46Meanwhile, I found certain key portions of the personal respondent’s testimony to lack consistency and also to lack credibility in light of the content of the Response and the rest of the evidence taken as a whole. I explain my credibility findings further below.
Analysis and Findings
47In this case, it is clear that the applicant was covered by the protected ground of sex under the Code due to her pregnancy.
48Two issues must be addressed in determining whether the applicant was discriminated against due to her pregnancy: (1) did the respondents discriminate against the applicant by failing to provide her appropriate accommodations for her pregnancy? and (2) was the applicant’s pregnancy a factor in the termination of her employment?
Did the respondents discriminate against the applicant by failing to provide accommodations for her pregnancy?
49The determination of this issue turns on the conversation between the applicant and the respondent on May 22, 2013 when the applicant informed the personal respondent of her pregnancy.
Did the applicant make a request for accommodation?

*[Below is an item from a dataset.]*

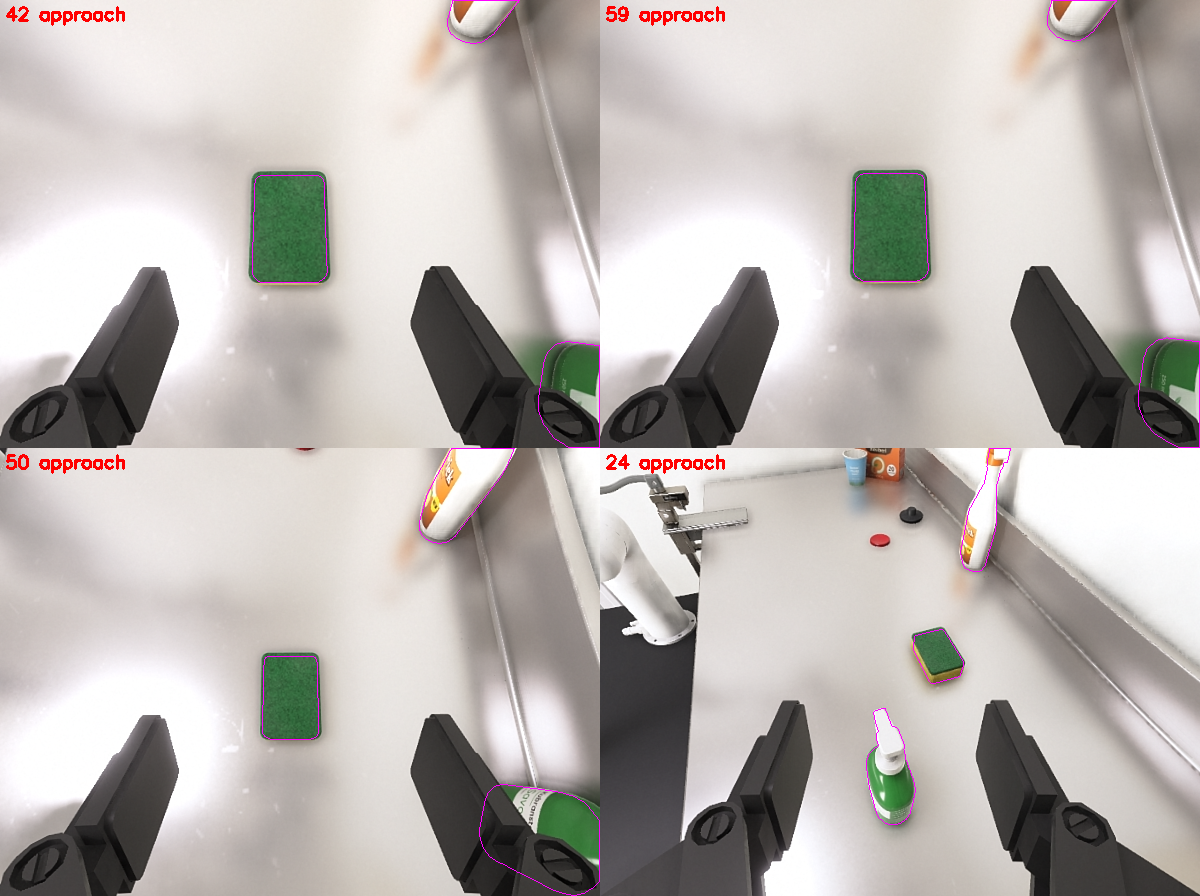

50In an ideal employment world, both parties would be clearly apprised of their legal rights and obligations relating to discrimination and the duty to accommodate under the Code. An employee would understand that he or she has a right to request accommodations, and the employer would understand its responsibilities under the Code. The employee would make a formal request “for accommodation” and this would start a cooperative process by which both parties would explore whether the employer was in a position to accommodate the employee short of undue hardship.
51However, in most cases, employees are not aware of their specific rights under the Code. It is not uncommon for a situation to be complicated by unclear communication on the part of the employee and by an employer’s limited understanding of the extent of its responsibilities under the Code. In my view, the evidence establishes that all of these complications were at play in this situation.
52The applicant in this case testified that she could no longer continue working as she had in the past due to her pregnancy. The applicant’s inability to continue working as she had in the past was not seriously challenged by the respondents. What was challenged by the respondent was the applicant’s testimony that she requested accommodations from the respondents for her pregnancy. In her testimony–in-chief, the personal respondent testified that the applicant never requested any accommodations for her pregnancy. I find this testimony difficult to understand in light of the fact that the personal respondent also testified that the applicant had requested that she be permitted to work reduced hours. Moreover, the personal respondent also testified that the applicant had asked to work Fridays and Mondays and that she had agreed to this request. This testimony is inconsistent with the personal respondent’s testimony that the applicant had not requested any accommodations for her pregnancy.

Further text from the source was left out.